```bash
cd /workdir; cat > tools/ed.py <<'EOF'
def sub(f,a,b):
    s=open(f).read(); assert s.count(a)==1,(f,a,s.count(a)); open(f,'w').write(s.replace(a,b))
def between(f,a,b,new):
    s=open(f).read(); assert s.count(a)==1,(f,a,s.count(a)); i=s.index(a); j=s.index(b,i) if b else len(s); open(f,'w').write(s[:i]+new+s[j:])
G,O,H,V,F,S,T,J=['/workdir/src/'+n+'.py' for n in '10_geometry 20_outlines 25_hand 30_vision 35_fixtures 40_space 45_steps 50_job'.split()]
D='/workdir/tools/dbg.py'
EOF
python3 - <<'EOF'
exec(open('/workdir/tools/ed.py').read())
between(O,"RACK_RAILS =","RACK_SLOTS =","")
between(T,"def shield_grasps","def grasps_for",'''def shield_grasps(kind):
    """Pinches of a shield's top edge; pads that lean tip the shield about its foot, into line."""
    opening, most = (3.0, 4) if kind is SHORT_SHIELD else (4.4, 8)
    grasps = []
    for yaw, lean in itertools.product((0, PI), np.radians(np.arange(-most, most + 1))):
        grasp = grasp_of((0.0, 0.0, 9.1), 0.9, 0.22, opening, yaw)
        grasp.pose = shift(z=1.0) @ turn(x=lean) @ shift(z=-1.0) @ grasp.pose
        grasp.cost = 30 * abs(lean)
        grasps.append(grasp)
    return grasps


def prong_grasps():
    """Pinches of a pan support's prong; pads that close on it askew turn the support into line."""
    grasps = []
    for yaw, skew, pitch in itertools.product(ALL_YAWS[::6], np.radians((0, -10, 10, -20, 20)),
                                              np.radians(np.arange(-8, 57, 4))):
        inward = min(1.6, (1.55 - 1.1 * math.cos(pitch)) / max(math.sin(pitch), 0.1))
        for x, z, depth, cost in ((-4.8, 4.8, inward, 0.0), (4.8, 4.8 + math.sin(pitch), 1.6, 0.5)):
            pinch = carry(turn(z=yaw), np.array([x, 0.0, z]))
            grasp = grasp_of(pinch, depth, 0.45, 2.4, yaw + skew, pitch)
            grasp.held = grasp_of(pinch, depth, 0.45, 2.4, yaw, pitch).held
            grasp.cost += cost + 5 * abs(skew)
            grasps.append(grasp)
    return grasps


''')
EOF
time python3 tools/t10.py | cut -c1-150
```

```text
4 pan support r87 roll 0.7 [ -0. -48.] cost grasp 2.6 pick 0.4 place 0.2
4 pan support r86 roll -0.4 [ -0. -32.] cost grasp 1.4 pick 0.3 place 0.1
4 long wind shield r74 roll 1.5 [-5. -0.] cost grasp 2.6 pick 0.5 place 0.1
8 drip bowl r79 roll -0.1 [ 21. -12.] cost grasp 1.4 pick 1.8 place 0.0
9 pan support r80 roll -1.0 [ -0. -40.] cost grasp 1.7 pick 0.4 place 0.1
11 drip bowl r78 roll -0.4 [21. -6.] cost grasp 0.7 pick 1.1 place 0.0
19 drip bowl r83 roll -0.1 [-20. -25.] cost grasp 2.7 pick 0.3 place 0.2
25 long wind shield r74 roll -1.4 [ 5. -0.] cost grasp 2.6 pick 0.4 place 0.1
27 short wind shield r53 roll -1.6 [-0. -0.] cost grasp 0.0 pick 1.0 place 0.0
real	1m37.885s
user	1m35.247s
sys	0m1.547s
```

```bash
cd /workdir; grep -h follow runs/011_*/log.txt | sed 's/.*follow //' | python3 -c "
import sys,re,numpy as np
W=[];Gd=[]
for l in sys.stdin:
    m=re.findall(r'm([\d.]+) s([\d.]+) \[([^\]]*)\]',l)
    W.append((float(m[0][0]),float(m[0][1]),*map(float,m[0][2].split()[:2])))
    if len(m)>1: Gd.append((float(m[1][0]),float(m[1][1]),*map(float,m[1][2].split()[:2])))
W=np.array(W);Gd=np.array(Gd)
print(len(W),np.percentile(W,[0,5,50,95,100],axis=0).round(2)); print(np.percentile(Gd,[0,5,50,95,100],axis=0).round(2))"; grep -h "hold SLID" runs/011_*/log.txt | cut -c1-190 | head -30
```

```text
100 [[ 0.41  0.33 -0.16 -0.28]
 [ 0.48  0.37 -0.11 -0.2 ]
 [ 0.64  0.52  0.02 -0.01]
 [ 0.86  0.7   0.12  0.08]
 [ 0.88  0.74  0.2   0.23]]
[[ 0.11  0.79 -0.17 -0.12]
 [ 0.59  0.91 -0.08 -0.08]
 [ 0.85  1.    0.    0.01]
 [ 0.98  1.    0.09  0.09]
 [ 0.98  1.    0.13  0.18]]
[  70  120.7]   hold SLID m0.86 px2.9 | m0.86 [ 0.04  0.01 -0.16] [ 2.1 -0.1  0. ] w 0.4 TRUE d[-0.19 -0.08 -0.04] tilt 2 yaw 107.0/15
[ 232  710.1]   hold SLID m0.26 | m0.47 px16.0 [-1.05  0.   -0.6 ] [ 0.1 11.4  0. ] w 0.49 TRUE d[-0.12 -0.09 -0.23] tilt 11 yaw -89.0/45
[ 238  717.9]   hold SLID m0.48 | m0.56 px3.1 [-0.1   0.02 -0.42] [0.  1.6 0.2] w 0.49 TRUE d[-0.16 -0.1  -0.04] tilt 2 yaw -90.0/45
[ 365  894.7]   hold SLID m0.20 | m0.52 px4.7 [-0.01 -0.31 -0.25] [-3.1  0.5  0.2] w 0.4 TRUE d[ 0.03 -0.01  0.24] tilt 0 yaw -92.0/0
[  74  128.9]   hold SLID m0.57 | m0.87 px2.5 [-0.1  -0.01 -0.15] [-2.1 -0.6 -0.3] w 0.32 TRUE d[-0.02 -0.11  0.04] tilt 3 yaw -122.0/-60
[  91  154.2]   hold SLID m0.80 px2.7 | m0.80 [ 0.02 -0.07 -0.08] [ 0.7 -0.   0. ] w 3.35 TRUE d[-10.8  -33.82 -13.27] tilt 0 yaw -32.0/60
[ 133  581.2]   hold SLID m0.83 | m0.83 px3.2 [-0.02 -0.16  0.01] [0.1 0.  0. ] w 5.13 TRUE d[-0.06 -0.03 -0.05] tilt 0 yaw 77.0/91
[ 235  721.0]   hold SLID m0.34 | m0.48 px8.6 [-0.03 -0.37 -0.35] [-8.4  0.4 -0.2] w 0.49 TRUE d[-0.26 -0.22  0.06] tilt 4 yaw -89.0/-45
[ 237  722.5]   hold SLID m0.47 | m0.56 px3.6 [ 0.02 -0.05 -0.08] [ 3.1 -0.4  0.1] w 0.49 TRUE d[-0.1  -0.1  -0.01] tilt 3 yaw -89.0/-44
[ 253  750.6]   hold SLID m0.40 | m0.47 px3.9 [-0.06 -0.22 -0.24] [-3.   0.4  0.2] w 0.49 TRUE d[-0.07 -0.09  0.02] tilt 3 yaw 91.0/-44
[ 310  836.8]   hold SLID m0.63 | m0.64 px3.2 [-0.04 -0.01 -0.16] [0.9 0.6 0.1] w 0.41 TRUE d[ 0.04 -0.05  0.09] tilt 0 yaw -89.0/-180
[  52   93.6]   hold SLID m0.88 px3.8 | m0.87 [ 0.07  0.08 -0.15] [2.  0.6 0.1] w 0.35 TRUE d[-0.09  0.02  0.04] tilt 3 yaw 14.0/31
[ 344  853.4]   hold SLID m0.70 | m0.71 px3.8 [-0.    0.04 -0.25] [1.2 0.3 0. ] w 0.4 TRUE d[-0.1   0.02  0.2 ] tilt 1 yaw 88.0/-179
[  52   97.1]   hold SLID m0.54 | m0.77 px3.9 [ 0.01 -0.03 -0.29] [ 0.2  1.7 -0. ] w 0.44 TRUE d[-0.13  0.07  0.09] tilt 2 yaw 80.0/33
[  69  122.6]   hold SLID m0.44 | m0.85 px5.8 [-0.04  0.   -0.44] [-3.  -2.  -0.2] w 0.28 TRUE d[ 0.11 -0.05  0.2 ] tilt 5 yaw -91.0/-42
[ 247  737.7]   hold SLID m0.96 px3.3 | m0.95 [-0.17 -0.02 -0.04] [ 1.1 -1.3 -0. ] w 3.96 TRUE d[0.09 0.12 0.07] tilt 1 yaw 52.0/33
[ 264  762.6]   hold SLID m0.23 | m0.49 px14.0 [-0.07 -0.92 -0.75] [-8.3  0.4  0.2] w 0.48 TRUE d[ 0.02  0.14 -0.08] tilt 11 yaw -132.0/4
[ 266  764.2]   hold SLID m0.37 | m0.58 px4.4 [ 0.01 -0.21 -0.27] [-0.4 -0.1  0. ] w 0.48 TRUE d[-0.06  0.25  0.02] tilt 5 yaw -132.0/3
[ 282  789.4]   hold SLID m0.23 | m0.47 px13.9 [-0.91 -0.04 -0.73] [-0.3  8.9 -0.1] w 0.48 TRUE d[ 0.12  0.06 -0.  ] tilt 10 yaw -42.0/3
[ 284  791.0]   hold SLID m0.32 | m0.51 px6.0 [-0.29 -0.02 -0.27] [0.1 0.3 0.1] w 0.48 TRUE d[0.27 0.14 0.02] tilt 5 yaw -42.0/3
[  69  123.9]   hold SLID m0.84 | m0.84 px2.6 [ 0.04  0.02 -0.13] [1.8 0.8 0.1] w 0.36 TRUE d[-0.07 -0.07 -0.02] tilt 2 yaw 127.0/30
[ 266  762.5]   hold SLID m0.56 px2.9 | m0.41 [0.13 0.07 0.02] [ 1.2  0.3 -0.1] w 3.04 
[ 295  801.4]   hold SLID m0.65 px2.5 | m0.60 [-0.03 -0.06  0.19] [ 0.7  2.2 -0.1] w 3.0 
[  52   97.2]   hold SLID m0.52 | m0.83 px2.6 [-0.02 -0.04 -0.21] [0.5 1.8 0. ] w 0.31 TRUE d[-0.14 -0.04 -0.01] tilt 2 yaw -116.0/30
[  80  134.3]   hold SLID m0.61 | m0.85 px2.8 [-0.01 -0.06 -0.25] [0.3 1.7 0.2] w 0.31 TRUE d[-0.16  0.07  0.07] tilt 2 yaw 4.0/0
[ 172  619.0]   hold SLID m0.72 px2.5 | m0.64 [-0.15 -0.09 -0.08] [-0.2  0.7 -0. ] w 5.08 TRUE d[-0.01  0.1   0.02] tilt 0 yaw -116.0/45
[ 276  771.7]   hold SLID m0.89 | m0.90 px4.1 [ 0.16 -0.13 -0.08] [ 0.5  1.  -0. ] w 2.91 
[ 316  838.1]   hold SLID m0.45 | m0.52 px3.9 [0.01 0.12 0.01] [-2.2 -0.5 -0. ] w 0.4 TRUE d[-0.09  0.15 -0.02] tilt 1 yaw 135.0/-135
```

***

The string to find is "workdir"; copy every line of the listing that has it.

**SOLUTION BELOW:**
cd /workdir; cat > tools/ed.py <<'EOF'
G,O,H,V,F,S,T,J=['/workdir/src/'+n+'.py' for n in '10_geometry 20_outlines 25_hand 30_vision 35_fixtures 40_space 45_steps 50_job'.split()]
D='/workdir/tools/dbg.py'
exec(open('/workdir/tools/ed.py').read())
cd /workdir; grep -h follow runs/011_*/log.txt | sed 's/.*follow //' | python3 -c "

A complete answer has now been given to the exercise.